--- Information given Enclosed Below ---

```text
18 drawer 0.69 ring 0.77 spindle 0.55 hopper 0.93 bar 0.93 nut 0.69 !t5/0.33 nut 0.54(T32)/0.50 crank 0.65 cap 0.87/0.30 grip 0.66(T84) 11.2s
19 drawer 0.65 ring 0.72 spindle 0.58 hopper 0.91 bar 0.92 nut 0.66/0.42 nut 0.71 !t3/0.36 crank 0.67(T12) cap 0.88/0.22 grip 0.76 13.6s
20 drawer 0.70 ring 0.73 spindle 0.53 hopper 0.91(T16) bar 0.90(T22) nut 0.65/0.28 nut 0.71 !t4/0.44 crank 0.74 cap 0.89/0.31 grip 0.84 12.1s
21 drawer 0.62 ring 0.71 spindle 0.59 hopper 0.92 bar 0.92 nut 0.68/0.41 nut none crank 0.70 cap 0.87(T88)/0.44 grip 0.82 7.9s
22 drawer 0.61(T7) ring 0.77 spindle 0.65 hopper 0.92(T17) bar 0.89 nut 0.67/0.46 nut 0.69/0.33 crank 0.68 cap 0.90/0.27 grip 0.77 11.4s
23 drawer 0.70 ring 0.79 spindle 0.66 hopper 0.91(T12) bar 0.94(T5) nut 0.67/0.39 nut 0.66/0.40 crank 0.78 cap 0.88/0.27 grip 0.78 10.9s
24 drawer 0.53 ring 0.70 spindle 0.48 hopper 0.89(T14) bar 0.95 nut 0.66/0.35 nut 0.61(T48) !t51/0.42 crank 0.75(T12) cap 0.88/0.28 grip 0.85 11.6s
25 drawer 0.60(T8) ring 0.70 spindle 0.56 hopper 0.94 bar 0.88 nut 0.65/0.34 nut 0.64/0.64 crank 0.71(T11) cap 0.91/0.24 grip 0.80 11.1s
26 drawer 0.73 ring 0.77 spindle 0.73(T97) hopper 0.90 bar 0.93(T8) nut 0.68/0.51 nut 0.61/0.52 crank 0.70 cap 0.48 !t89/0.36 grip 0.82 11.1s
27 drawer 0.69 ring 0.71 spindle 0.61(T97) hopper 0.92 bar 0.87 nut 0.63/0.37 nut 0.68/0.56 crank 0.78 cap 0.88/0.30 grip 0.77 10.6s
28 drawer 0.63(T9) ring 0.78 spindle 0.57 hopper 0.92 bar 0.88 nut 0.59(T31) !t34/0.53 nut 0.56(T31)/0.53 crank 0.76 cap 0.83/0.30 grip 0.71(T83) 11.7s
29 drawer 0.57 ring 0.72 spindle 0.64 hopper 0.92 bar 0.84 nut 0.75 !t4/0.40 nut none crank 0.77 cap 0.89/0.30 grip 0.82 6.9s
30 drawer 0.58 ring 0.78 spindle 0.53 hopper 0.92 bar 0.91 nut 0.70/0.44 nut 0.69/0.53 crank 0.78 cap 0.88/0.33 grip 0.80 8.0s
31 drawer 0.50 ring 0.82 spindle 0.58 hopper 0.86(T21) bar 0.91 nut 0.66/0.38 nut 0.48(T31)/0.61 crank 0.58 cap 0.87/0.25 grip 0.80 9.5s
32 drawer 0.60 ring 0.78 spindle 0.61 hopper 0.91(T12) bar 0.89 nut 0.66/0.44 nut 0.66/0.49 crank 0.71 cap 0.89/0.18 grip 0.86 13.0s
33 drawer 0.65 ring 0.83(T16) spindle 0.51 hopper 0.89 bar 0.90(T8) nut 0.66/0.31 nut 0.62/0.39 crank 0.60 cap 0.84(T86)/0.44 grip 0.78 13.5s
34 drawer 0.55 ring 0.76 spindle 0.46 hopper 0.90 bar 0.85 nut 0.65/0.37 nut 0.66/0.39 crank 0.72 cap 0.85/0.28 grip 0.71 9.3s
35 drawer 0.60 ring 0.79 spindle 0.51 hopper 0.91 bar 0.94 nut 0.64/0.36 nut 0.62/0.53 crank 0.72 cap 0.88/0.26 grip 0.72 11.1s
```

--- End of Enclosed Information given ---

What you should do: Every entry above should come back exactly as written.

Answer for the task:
```text
18 drawer 0.69 ring 0.77 spindle 0.55 hopper 0.93 bar 0.93 nut 0.69 !t5/0.33 nut 0.54(T32)/0.50 crank 0.65 cap 0.87/0.30 grip 0.66(T84) 11.2s
19 drawer 0.65 ring 0.72 spindle 0.58 hopper 0.91 bar 0.92 nut 0.66/0.42 nut 0.71 !t3/0.36 crank 0.67(T12) cap 0.88/0.22 grip 0.76 13.6s
20 drawer 0.70 ring 0.73 spindle 0.53 hopper 0.91(T16) bar 0.90(T22) nut 0.65/0.28 nut 0.71 !t4/0.44 crank 0.74 cap 0.89/0.31 grip 0.84 12.1s
21 drawer 0.62 ring 0.71 spindle 0.59 hopper 0.92 bar 0.92 nut 0.68/0.41 nut none crank 0.70 cap 0.87(T88)/0.44 grip 0.82 7.9s
22 drawer 0.61(T7) ring 0.77 spindle 0.65 hopper 0.92(T17) bar 0.89 nut 0.67/0.46 nut 0.69/0.33 crank 0.68 cap 0.90/0.27 grip 0.77 11.4s
23 drawer 0.70 ring 0.79 spindle 0.66 hopper 0.91(T12) bar 0.94(T5) nut 0.67/0.39 nut 0.66/0.40 crank 0.78 cap 0.88/0.27 grip 0.78 10.9s
24 drawer 0.53 ring 0.70 spindle 0.48 hopper 0.89(T14) bar 0.95 nut 0.66/0.35 nut 0.61(T48) !t51/0.42 crank 0.75(T12) cap 0.88/0.28 grip 0.85 11.6s
25 drawer 0.60(T8) ring 0.70 spindle 0.56 hopper 0.94 bar 0.88 nut 0.65/0.34 nut 0.64/0.64 crank 0.71(T11) cap 0.91/0.24 grip 0.80 11.1s
26 drawer 0.73 ring 0.77 spindle 0.73(T97) hopper 0.90 bar 0.93(T8) nut 0.68/0.51 nut 0.61/0.52 crank 0.70 cap 0.48 !t89/0.36 grip 0.82 11.1s
27 drawer 0.69 ring 0.71 spindle 0.61(T97) hopper 0.92 bar 0.87 nut 0.63/0.37 nut 0.68/0.56 crank 0.78 cap 0.88/0.30 grip 0.77 10.6s
28 drawer 0.63(T9) ring 0.78 spindle 0.57 hopper 0.92 bar 0.88 nut 0.59(T31) !t34/0.53 nut 0.56(T31)/0.53 crank 0.76 cap 0.83/0.30 grip 0.71(T83) 11.7s
29 drawer 0.57 ring 0.72 spindle 0.64 hopper 0.92 bar 0.84 nut 0.75 !t4/0.40 nut none crank 0.77 cap 0.89/0.30 grip 0.82 6.9s
30 drawer 0.58 ring 0.78 spindle 0.53 hopper 0.92 bar 0.91 nut 0.70/0.44 nut 0.69/0.53 crank 0.78 cap 0.88/0.33 grip 0.80 8.0s
31 drawer 0.50 ring 0.82 spindle 0.58 hopper 0.86(T21) bar 0.91 nut 0.66/0.38 nut 0.48(T31)/0.61 crank 0.58 cap 0.87/0.25 grip 0.80 9.5s
32 drawer 0.60 ring 0.78 spindle 0.61 hopper 0.91(T12) bar 0.89 nut 0.66/0.44 nut 0.66/0.49 crank 0.71 cap 0.89/0.18 grip 0.86 13.0s
33 drawer 0.65 ring 0.83(T16) spindle 0.51 hopper 0.89 bar 0.90(T8) nut 0.66/0.31 nut 0.62/0.39 crank 0.60 cap 0.84(T86)/0.44 grip 0.78 13.5s
34 drawer 0.55 ring 0.76 spindle 0.46 hopper 0.90 bar 0.85 nut 0.65/0.37 nut 0.66/0.39 crank 0.72 cap 0.85/0.28 grip 0.71 9.3s
35 drawer 0.60 ring 0.79 spindle 0.51 hopper 0.91 bar 0.94 nut 0.64/0.36 nut 0.62/0.53 crank 0.72 cap 0.88/0.26 grip 0.72 11.1s
```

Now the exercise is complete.